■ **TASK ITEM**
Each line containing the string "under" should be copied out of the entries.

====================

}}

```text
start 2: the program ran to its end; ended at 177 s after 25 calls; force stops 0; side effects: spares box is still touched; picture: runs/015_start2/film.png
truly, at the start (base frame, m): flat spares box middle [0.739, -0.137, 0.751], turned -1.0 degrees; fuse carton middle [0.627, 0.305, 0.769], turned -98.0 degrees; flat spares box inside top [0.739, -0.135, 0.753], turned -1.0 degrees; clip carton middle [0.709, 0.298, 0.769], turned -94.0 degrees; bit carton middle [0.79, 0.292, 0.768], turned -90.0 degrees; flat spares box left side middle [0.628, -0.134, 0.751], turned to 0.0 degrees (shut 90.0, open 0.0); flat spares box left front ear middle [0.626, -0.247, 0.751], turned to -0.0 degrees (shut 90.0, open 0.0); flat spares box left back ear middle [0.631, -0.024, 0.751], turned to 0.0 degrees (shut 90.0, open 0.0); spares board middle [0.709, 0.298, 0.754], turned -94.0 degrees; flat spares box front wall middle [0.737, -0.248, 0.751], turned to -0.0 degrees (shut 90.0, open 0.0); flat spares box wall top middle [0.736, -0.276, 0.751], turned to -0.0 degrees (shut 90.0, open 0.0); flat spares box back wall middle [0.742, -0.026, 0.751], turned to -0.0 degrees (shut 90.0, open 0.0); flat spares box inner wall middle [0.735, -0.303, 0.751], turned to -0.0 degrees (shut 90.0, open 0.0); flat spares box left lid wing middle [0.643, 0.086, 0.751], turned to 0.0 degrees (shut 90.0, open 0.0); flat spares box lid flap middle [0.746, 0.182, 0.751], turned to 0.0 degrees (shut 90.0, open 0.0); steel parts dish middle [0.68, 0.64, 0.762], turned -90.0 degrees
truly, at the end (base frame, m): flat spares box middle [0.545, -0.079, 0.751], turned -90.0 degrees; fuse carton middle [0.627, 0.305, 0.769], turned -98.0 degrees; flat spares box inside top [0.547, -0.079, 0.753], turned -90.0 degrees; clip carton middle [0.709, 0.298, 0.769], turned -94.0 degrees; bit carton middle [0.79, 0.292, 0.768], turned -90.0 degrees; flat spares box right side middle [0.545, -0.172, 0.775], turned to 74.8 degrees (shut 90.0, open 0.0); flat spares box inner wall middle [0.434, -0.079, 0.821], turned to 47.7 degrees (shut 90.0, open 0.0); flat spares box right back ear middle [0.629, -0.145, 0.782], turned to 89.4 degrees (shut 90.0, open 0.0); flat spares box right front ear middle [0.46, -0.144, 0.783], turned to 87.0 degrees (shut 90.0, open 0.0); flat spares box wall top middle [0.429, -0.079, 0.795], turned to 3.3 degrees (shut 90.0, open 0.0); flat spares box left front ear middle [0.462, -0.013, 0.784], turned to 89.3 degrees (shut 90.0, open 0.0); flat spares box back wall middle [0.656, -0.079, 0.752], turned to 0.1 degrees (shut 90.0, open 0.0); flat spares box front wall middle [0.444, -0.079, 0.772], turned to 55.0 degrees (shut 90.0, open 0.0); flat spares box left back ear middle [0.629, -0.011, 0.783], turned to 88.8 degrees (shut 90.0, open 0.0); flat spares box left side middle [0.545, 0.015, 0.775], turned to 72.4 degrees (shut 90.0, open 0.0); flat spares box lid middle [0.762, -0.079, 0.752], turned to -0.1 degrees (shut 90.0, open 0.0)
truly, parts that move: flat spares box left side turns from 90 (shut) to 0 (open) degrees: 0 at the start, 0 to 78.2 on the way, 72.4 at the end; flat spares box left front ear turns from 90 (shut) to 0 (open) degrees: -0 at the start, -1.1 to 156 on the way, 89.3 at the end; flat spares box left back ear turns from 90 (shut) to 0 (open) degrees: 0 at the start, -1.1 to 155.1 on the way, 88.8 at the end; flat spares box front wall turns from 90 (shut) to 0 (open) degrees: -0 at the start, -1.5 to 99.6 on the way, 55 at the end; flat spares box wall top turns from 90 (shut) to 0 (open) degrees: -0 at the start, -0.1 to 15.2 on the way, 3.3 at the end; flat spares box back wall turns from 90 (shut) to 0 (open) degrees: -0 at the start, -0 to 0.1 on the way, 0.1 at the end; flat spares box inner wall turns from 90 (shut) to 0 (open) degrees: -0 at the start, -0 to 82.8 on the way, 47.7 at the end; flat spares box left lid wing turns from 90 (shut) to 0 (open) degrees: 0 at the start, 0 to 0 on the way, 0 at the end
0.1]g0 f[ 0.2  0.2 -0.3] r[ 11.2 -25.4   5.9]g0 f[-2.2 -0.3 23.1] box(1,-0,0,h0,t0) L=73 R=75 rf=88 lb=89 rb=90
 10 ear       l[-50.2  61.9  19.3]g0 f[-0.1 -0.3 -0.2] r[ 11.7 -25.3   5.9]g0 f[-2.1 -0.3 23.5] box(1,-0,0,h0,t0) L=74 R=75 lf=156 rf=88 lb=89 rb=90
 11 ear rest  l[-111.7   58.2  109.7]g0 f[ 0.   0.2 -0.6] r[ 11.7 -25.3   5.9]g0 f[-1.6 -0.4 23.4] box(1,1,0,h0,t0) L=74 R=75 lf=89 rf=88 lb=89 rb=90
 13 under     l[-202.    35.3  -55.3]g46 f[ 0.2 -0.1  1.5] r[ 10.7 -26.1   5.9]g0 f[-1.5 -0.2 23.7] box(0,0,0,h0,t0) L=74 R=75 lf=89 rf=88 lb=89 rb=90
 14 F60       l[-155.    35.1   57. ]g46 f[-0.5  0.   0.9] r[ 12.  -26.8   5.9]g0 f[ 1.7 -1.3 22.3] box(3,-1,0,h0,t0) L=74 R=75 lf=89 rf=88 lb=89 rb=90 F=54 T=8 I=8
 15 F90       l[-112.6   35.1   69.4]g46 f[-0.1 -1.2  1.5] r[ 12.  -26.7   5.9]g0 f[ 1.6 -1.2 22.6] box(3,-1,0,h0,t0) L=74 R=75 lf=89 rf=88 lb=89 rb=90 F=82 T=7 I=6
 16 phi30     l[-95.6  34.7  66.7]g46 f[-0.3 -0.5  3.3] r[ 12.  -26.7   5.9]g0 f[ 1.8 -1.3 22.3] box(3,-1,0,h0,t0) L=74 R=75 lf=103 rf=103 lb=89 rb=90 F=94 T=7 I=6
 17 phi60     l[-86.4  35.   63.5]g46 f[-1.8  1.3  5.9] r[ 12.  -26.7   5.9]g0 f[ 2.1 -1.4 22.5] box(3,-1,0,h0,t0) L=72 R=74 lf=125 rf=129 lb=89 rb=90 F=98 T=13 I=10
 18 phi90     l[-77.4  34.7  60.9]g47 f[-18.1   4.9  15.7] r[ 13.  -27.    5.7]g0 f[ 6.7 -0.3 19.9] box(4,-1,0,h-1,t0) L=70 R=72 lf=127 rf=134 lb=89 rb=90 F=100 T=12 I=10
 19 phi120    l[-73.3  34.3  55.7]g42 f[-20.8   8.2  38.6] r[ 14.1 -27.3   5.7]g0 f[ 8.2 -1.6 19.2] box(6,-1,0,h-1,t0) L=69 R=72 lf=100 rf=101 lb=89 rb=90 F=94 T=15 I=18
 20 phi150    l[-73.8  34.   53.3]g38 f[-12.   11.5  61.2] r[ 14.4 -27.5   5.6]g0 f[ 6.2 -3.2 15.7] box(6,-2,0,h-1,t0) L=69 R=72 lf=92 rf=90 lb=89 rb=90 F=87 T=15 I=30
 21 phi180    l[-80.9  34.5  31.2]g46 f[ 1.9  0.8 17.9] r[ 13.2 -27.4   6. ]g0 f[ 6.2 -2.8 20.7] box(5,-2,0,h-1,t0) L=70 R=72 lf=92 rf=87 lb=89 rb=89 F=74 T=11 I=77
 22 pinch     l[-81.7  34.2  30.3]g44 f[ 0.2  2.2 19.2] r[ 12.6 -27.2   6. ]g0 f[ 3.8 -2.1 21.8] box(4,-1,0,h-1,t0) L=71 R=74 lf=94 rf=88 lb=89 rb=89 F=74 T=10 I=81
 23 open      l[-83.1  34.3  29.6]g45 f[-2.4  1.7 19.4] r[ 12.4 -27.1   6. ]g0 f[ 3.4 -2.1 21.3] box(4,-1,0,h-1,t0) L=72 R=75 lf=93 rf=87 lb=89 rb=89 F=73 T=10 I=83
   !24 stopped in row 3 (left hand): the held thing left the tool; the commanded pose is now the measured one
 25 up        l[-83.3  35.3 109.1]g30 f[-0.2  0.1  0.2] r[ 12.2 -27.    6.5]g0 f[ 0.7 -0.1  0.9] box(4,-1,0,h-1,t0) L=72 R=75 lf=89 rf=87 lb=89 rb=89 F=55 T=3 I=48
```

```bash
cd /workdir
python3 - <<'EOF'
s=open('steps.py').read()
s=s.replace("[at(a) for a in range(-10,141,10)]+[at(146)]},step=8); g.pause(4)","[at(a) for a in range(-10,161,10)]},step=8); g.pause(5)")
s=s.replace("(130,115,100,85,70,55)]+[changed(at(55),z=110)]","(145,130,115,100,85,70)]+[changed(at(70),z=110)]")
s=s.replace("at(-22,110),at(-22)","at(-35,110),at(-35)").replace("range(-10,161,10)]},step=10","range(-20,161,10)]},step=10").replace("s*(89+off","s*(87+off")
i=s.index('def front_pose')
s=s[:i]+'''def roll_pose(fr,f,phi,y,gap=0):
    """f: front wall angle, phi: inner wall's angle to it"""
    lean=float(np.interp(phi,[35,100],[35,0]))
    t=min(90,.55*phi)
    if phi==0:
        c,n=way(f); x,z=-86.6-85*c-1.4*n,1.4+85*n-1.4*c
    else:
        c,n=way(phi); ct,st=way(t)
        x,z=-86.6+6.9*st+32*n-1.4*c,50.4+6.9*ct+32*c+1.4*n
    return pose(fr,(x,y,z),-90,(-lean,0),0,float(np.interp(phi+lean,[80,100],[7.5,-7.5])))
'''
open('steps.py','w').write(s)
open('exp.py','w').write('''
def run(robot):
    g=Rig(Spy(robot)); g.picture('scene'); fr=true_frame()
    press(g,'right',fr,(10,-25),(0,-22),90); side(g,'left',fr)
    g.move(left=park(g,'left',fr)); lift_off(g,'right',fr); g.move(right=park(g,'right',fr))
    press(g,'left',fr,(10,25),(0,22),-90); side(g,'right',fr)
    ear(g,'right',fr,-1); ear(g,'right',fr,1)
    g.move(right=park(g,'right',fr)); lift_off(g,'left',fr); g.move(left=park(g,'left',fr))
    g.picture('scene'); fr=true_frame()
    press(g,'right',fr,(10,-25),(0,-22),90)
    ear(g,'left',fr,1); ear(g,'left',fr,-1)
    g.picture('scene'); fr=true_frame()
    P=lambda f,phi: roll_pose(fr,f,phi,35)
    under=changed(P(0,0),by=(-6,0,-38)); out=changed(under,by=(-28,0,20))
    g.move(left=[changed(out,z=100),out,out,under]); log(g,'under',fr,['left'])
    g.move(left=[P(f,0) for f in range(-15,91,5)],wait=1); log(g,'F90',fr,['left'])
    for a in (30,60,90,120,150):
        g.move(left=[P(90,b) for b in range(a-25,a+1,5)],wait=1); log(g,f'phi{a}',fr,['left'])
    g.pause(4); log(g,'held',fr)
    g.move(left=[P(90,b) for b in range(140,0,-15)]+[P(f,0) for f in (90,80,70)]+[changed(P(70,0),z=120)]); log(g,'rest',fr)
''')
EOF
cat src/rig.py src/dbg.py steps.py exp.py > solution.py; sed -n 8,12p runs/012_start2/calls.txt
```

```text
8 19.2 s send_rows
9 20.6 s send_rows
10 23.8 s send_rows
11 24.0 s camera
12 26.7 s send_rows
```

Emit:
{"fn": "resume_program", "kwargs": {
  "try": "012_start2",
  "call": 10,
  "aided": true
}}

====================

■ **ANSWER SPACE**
 13 under     l[-202.    35.3  -55.3]g46 f[ 0.2 -0.1  1.5] r[ 10.7 -26.1   5.9]g0 f[-1.5 -0.2 23.7] box(0,0,0,h0,t0) L=74 R=75 lf=89 rf=88 lb=89 rb=90
    under=changed(P(0,0),by=(-6,0,-38)); out=changed(under,by=(-28,0,20))
    g.move(left=[changed(out,z=100),out,out,under]); log(g,'under',fr,['left'])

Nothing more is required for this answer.